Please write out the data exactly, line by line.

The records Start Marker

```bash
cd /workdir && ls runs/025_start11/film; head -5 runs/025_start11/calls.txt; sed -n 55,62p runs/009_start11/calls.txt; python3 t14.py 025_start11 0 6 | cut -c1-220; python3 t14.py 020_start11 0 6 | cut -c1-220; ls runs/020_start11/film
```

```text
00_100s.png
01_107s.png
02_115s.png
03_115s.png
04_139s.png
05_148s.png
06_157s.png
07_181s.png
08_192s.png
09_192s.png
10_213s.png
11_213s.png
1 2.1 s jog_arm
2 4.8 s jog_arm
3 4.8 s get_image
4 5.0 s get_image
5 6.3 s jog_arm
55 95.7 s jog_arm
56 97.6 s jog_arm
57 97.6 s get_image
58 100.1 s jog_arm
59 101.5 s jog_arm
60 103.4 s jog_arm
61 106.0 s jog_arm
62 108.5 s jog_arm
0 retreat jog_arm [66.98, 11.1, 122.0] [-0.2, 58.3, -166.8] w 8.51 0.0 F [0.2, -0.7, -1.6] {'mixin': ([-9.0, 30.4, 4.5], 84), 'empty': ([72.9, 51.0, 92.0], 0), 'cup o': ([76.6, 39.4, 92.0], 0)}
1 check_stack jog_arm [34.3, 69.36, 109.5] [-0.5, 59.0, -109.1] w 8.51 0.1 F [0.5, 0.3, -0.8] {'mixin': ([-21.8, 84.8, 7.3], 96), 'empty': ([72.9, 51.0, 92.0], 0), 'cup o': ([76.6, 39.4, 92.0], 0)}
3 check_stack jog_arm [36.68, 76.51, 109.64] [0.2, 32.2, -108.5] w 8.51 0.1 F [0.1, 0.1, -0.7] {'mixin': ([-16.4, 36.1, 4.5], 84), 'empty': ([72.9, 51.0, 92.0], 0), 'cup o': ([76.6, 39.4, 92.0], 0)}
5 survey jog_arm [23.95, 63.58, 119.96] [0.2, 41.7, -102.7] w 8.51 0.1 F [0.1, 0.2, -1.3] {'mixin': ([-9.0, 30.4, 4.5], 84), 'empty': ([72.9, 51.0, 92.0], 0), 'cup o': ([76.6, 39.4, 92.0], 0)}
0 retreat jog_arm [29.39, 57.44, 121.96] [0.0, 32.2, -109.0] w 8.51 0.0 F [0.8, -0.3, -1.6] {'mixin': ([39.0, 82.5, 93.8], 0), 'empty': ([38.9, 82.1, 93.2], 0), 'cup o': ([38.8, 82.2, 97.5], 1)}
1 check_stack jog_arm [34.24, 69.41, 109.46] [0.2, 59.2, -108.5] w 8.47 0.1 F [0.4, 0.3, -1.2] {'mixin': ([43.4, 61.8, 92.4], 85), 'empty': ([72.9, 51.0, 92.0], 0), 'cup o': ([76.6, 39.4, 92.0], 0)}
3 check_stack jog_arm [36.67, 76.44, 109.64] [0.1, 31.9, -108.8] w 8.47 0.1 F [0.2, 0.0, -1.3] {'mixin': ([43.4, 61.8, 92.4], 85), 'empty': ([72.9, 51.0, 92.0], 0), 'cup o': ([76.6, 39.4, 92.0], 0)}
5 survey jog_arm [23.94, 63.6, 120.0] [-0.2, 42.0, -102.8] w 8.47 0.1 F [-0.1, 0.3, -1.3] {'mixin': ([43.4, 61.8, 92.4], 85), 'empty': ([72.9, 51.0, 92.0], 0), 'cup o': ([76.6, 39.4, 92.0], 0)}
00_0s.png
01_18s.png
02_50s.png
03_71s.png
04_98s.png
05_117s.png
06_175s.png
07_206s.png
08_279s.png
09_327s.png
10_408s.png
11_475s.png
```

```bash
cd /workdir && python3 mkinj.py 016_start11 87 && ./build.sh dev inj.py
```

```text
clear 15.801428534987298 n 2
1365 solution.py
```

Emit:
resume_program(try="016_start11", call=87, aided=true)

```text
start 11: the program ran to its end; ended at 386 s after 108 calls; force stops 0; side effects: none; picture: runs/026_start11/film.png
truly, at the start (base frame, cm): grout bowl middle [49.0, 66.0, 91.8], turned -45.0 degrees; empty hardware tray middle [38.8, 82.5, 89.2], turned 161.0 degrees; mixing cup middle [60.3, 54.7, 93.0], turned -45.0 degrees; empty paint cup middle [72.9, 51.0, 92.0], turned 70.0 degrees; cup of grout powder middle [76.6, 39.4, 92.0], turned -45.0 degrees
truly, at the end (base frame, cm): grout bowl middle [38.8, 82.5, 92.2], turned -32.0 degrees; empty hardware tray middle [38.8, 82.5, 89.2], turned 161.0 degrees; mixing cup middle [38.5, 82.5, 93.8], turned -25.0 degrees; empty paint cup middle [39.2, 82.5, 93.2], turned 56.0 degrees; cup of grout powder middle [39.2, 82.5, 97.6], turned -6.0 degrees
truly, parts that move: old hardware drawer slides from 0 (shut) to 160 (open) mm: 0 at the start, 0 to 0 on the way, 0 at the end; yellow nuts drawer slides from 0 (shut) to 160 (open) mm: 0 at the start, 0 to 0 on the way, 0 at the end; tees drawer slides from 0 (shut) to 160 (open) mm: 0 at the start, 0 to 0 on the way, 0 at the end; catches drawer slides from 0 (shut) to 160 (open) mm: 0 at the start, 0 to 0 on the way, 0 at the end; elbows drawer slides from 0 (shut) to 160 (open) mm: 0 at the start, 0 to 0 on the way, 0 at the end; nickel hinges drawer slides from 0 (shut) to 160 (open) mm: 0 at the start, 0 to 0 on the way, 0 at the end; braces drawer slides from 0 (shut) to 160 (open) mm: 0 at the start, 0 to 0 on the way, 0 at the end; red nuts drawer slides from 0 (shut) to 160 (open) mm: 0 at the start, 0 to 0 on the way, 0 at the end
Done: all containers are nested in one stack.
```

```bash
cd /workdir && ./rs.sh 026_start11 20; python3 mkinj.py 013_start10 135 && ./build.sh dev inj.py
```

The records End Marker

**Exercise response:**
```bash
cd /workdir && ls runs/025_start11/film; head -5 runs/025_start11/calls.txt; sed -n 55,62p runs/009_start11/calls.txt; python3 t14.py 025_start11 0 6 | cut -c1-220; python3 t14.py 020_start11 0 6 | cut -c1-220; ls runs/020_start11/film
```

```text
00_100s.png
01_107s.png
02_115s.png
03_115s.png
04_139s.png
05_148s.png
06_157s.png
07_181s.png
08_192s.png
09_192s.png
10_213s.png
11_213s.png
1 2.1 s jog_arm
2 4.8 s jog_arm
3 4.8 s get_image
4 5.0 s get_image
5 6.3 s jog_arm
55 95.7 s jog_arm
56 97.6 s jog_arm
57 97.6 s get_image
58 100.1 s jog_arm
59 101.5 s jog_arm
60 103.4 s jog_arm
61 106.0 s jog_arm
62 108.5 s jog_arm
0 retreat jog_arm [66.98, 11.1, 122.0] [-0.2, 58.3, -166.8] w 8.51 0.0 F [0.2, -0.7, -1.6] {'mixin': ([-9.0, 30.4, 4.5], 84), 'empty': ([72.9, 51.0, 92.0], 0), 'cup o': ([76.6, 39.4, 92.0], 0)}
1 check_stack jog_arm [34.3, 69.36, 109.5] [-0.5, 59.0, -109.1] w 8.51 0.1 F [0.5, 0.3, -0.8] {'mixin': ([-21.8, 84.8, 7.3], 96), 'empty': ([72.9, 51.0, 92.0], 0), 'cup o': ([76.6, 39.4, 92.0], 0)}
3 check_stack jog_arm [36.68, 76.51, 109.64] [0.2, 32.2, -108.5] w 8.51 0.1 F [0.1, 0.1, -0.7] {'mixin': ([-16.4, 36.1, 4.5], 84), 'empty': ([72.9, 51.0, 92.0], 0), 'cup o': ([76.6, 39.4, 92.0], 0)}
5 survey jog_arm [23.95, 63.58, 119.96] [0.2, 41.7, -102.7] w 8.51 0.1 F [0.1, 0.2, -1.3] {'mixin': ([-9.0, 30.4, 4.5], 84), 'empty': ([72.9, 51.0, 92.0], 0), 'cup o': ([76.6, 39.4, 92.0], 0)}
0 retreat jog_arm [29.39, 57.44, 121.96] [0.0, 32.2, -109.0] w 8.51 0.0 F [0.8, -0.3, -1.6] {'mixin': ([39.0, 82.5, 93.8], 0), 'empty': ([38.9, 82.1, 93.2], 0), 'cup o': ([38.8, 82.2, 97.5], 1)}
1 check_stack jog_arm [34.24, 69.41, 109.46] [0.2, 59.2, -108.5] w 8.47 0.1 F [0.4, 0.3, -1.2] {'mixin': ([43.4, 61.8, 92.4], 85), 'empty': ([72.9, 51.0, 92.0], 0), 'cup o': ([76.6, 39.4, 92.0], 0)}
3 check_stack jog_arm [36.67, 76.44, 109.64] [0.1, 31.9, -108.8] w 8.47 0.1 F [0.2, 0.0, -1.3] {'mixin': ([43.4, 61.8, 92.4], 85), 'empty': ([72.9, 51.0, 92.0], 0), 'cup o': ([76.6, 39.4, 92.0], 0)}
5 survey jog_arm [23.94, 63.6, 120.0] [-0.2, 42.0, -102.8] w 8.47 0.1 F [-0.1, 0.3, -1.3] {'mixin': ([43.4, 61.8, 92.4], 85), 'empty': ([72.9, 51.0, 92.0], 0), 'cup o': ([76.6, 39.4, 92.0], 0)}
00_0s.png
01_18s.png
02_50s.png
03_71s.png
04_98s.png
05_117s.png
06_175s.png
07_206s.png
08_279s.png
09_327s.png
10_408s.png
11_475s.png
```

```bash
cd /workdir && python3 mkinj.py 016_start11 87 && ./build.sh dev inj.py
```

```text
clear 15.801428534987298 n 2
1365 solution.py
```

Emit:
resume_program(try="016_start11", call=87, aided=true)

```text
start 11: the program ran to its end; ended at 386 s after 108 calls; force stops 0; side effects: none; picture: runs/026_start11/film.png
truly, at the start (base frame, cm): grout bowl middle [49.0, 66.0, 91.8], turned -45.0 degrees; empty hardware tray middle [38.8, 82.5, 89.2], turned 161.0 degrees; mixing cup middle [60.3, 54.7, 93.0], turned -45.0 degrees; empty paint cup middle [72.9, 51.0, 92.0], turned 70.0 degrees; cup of grout powder middle [76.6, 39.4, 92.0], turned -45.0 degrees
truly, at the end (base frame, cm): grout bowl middle [38.8, 82.5, 92.2], turned -32.0 degrees; empty hardware tray middle [38.8, 82.5, 89.2], turned 161.0 degrees; mixing cup middle [38.5, 82.5, 93.8], turned -25.0 degrees; empty paint cup middle [39.2, 82.5, 93.2], turned 56.0 degrees; cup of grout powder middle [39.2, 82.5, 97.6], turned -6.0 degrees
truly, parts that move: old hardware drawer slides from 0 (shut) to 160 (open) mm: 0 at the start, 0 to 0 on the way, 0 at the end; yellow nuts drawer slides from 0 (shut) to 160 (open) mm: 0 at the start, 0 to 0 on the way, 0 at the end; tees drawer slides from 0 (shut) to 160 (open) mm: 0 at the start, 0 to 0 on the way, 0 at the end; catches drawer slides from 0 (shut) to 160 (open) mm: 0 at the start, 0 to 0 on the way, 0 at the end; elbows drawer slides from 0 (shut) to 160 (open) mm: 0 at the start, 0 to 0 on the way, 0 at the end; nickel hinges drawer slides from 0 (shut) to 160 (open) mm: 0 at the start, 0 to 0 on the way, 0 at the end; braces drawer slides from 0 (shut) to 160 (open) mm: 0 at the start, 0 to 0 on the way, 0 at the end; red nuts drawer slides from 0 (shut) to 160 (open) mm: 0 at the start, 0 to 0 on the way, 0 at the end
Done: all containers are nested in one stack.
```

```bash
cd /workdir && ./rs.sh 026_start11 20; python3 mkinj.py 013_start10 135 && ./build.sh dev inj.py
```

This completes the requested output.